いや、ゴブリンと呼ぶには背は高く痩せていて、人間の大人くらいの身長をしている。体は黒く、黒い塊と同じく邪悪な気配を漂わせている。
「あ……悪魔……」
突然目の前に現れた「悪魔」に、それまで威勢の良かった男は呆然としていた。宙に浮いているのか、足を動かした気配はないのに移動できるらしい。悪魔はするすると男のところへ近づいてきて、男へ向かって枯れ枝のような手を突き出した。
ドスッ!
「あ……」
心臓を貫かれた男は、振り上げた手から力が抜け、すぐに死んだようだった。周囲で様子を見ていた者は、わずかにあった好奇心を一瞬で恐怖に変えられ、大声をあげて逃げ始めた。
「逃げろ!」
「うわぁぁっっ!!!」
「やばいぞ!!」
大声に反応したのか、黒い塊からは次々と悪魔が生み出され始めた。悪魔は近くの住民に向かって飛び回り、襲いかかる。
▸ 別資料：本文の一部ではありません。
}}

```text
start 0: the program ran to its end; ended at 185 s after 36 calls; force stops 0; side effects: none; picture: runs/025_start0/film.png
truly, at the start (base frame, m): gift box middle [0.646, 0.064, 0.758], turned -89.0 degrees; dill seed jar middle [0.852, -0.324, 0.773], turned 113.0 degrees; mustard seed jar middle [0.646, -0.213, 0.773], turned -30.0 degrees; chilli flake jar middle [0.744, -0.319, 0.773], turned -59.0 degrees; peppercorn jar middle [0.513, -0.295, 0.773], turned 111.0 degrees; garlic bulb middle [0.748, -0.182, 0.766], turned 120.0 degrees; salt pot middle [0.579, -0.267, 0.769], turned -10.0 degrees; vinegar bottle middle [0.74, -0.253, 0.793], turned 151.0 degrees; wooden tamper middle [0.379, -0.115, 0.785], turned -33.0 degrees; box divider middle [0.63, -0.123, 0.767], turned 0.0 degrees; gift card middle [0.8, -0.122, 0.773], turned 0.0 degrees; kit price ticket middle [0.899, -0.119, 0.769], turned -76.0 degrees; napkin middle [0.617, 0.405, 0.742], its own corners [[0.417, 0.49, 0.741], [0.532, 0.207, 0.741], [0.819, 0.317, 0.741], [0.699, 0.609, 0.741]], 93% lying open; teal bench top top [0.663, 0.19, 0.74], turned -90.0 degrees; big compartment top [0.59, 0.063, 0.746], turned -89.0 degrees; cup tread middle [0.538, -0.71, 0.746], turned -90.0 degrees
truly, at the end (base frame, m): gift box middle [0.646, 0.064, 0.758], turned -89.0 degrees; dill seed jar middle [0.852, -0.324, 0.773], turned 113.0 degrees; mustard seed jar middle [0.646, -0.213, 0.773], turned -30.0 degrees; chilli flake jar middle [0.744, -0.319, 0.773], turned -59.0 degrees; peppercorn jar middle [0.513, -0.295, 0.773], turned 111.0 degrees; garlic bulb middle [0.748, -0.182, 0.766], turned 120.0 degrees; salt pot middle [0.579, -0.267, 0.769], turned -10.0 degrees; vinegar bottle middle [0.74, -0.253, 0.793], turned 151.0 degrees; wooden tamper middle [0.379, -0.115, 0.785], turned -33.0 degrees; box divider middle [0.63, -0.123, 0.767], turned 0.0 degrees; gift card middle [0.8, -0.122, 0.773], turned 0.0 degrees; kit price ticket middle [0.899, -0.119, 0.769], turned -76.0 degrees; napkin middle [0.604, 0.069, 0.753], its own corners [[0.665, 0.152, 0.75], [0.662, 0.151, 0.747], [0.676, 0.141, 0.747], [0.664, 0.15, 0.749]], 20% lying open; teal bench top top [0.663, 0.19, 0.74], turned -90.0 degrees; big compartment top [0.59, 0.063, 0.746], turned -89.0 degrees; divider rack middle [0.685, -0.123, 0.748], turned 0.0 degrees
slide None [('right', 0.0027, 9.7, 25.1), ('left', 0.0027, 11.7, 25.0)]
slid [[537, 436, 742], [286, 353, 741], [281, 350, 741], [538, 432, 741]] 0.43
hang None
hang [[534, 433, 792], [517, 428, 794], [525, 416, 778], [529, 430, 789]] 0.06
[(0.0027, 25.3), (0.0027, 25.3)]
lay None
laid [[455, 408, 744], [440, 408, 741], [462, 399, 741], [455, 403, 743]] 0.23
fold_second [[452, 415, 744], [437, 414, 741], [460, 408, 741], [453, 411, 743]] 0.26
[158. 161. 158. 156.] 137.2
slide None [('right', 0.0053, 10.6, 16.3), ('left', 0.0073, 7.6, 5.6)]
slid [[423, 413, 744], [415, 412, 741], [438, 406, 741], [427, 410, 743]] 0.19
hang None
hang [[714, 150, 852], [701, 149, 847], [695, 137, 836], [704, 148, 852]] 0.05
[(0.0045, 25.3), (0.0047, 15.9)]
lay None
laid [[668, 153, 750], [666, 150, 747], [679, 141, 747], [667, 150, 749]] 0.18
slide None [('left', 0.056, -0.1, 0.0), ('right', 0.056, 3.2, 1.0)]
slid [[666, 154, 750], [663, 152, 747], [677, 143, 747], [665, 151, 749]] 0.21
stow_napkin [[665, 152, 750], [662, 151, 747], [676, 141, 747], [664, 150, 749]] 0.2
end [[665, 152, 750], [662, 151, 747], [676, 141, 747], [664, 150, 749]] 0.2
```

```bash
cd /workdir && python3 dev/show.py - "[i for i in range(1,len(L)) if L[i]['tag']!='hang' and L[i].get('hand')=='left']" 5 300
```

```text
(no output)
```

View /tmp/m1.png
最初の男のように、体を貫かれて死ぬ者、悪魔に噛みつかれて激痛に叫び声をあげる者……大聖堂だった場所の周囲は地獄と化した。パニックになって逃げる住民同士がお互いを踏みつけ合い、怪我をするものも出ている。
「おとーさーん!」
「俺のことはいいから早く逃げろ!」
「いやあぁぁぁ!!だれか!手当を!!」
「大聖女様をお呼びするんだ!神官はどこだ!?」
「悪魔がこっちにも来てる!」
「くそっ!冗談じゃないぞ!!」
「武器をもってこい!衛兵を呼んでくれ!」
悲鳴を聞きつけてさらに周囲から人があつまり、集まった人間を悪魔が襲う。その様子を見て悲鳴が上がり、新たな悪魔を生み出す。
伝染病が移ってゆくように、恐怖とともに悪魔が都市内に広がっていく。逃げ惑う人々とは逆向きに、紺色の法衣をまとった人物が大聖堂へと向かっていったが、気づくものはいなかった。